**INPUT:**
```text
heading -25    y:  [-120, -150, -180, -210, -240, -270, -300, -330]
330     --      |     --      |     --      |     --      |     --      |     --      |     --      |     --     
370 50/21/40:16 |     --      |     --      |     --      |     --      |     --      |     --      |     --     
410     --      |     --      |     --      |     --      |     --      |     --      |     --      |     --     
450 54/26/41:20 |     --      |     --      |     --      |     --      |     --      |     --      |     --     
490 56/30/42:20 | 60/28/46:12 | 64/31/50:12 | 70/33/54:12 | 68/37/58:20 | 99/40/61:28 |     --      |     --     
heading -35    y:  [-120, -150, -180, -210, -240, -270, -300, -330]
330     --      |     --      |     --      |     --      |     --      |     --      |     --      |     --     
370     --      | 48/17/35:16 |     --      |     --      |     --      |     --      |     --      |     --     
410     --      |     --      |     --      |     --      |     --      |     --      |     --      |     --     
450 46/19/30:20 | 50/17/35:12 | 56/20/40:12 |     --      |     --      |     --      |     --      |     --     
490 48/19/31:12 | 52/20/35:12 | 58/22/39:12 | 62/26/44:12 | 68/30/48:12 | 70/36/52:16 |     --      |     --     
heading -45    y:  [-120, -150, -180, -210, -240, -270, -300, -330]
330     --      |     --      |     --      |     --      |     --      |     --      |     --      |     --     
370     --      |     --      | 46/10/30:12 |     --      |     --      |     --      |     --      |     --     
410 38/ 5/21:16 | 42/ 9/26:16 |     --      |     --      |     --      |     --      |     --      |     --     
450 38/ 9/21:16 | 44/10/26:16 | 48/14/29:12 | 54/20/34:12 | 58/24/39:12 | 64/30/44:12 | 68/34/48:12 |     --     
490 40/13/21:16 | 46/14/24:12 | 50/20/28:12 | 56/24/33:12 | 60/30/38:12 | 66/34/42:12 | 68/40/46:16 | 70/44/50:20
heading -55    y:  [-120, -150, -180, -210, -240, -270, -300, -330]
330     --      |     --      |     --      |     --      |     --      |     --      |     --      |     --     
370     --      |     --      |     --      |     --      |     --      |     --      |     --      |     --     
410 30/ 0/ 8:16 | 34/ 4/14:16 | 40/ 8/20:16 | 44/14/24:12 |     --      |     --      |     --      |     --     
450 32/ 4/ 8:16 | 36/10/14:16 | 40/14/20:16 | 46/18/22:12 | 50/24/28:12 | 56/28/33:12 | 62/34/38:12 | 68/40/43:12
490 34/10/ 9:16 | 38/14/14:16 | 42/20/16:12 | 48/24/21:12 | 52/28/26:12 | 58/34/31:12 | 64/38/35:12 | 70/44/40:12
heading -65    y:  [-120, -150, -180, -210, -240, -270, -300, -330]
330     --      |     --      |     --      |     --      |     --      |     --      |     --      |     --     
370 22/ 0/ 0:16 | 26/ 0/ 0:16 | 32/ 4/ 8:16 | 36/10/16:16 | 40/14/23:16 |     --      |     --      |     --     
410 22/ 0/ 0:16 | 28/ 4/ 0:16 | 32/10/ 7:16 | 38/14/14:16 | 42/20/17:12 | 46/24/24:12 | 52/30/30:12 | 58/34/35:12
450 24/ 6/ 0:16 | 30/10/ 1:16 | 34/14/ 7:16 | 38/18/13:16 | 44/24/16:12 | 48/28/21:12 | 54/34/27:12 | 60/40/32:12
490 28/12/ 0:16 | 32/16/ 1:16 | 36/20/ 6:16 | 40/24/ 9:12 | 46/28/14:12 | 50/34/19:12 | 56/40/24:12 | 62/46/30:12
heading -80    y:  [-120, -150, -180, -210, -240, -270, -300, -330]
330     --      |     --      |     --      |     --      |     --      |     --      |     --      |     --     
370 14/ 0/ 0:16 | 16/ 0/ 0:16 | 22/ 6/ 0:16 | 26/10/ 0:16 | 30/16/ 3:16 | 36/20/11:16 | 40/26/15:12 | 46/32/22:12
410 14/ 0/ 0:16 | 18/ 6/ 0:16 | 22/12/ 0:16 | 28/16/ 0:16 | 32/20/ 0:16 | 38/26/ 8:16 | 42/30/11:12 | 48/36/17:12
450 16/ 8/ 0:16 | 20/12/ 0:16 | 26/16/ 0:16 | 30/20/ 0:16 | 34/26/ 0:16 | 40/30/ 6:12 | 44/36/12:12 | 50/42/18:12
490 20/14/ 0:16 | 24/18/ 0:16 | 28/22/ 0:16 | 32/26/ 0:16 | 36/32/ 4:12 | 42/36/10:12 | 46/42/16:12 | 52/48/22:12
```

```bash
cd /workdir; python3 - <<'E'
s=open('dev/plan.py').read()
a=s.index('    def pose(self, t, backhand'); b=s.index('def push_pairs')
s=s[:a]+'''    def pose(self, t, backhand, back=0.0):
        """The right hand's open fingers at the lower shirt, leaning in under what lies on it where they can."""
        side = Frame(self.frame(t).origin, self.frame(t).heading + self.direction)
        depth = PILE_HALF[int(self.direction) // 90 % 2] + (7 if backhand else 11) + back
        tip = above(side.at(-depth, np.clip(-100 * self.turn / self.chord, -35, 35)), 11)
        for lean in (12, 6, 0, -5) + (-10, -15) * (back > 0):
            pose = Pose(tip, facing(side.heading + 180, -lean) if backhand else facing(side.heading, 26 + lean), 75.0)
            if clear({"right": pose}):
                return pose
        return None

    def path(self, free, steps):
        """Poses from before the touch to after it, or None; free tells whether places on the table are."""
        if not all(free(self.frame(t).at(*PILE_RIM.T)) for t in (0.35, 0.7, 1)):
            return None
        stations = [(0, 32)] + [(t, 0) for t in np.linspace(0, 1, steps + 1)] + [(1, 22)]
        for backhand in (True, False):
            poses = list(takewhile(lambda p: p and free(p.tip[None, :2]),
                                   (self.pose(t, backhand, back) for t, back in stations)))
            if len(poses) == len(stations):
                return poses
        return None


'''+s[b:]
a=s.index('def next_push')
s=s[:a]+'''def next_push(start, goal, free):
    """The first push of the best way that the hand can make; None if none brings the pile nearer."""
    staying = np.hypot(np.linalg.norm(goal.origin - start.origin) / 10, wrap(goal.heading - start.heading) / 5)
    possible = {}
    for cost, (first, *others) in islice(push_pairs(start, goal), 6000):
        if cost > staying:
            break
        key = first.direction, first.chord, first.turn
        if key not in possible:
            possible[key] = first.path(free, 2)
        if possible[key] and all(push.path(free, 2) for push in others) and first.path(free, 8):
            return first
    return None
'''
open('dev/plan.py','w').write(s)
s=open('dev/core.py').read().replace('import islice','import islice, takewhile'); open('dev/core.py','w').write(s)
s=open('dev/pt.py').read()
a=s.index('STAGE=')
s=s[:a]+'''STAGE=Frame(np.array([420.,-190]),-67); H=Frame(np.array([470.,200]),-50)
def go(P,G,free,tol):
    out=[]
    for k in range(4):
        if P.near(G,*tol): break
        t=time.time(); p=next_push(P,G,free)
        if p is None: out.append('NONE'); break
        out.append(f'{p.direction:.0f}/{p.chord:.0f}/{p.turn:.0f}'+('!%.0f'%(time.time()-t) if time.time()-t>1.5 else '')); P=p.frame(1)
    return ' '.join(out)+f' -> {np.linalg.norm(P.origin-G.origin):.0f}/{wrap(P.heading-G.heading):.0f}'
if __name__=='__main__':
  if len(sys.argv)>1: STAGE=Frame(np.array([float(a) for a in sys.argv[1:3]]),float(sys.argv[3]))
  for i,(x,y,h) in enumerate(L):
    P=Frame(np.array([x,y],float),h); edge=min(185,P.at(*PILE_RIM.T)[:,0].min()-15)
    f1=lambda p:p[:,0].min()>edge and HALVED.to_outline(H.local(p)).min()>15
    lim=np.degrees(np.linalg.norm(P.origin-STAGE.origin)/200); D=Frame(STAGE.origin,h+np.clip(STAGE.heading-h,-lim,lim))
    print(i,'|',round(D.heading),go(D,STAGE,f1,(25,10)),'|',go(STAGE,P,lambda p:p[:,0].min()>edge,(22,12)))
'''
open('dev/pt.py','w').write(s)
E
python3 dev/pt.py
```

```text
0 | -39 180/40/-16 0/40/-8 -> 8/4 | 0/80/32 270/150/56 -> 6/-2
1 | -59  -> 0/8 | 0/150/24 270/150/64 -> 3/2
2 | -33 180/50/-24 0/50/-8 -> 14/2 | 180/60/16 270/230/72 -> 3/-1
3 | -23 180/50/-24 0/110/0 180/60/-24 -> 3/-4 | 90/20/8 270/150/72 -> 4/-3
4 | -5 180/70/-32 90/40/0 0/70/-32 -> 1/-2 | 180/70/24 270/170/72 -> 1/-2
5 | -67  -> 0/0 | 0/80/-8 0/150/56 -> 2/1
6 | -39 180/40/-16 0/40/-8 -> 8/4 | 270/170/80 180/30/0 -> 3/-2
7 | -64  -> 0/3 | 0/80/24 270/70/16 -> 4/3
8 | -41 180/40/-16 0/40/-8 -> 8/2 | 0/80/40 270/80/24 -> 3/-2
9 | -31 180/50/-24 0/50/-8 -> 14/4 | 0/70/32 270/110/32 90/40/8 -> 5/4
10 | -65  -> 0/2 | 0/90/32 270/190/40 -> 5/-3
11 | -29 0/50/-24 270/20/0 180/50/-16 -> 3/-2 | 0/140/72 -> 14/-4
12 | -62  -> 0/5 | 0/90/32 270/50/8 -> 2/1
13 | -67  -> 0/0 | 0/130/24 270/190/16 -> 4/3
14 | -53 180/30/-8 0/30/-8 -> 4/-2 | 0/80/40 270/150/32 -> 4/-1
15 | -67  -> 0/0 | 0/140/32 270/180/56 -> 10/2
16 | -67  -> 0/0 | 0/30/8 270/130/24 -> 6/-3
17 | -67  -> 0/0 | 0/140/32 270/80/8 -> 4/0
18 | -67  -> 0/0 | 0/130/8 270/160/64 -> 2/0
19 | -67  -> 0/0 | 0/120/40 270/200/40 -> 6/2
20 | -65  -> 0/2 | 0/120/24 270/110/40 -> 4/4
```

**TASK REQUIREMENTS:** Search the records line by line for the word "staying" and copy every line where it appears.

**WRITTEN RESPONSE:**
    staying = np.hypot(np.linalg.norm(goal.origin - start.origin) / 10, wrap(goal.heading - start.heading) / 5)
        if cost > staying:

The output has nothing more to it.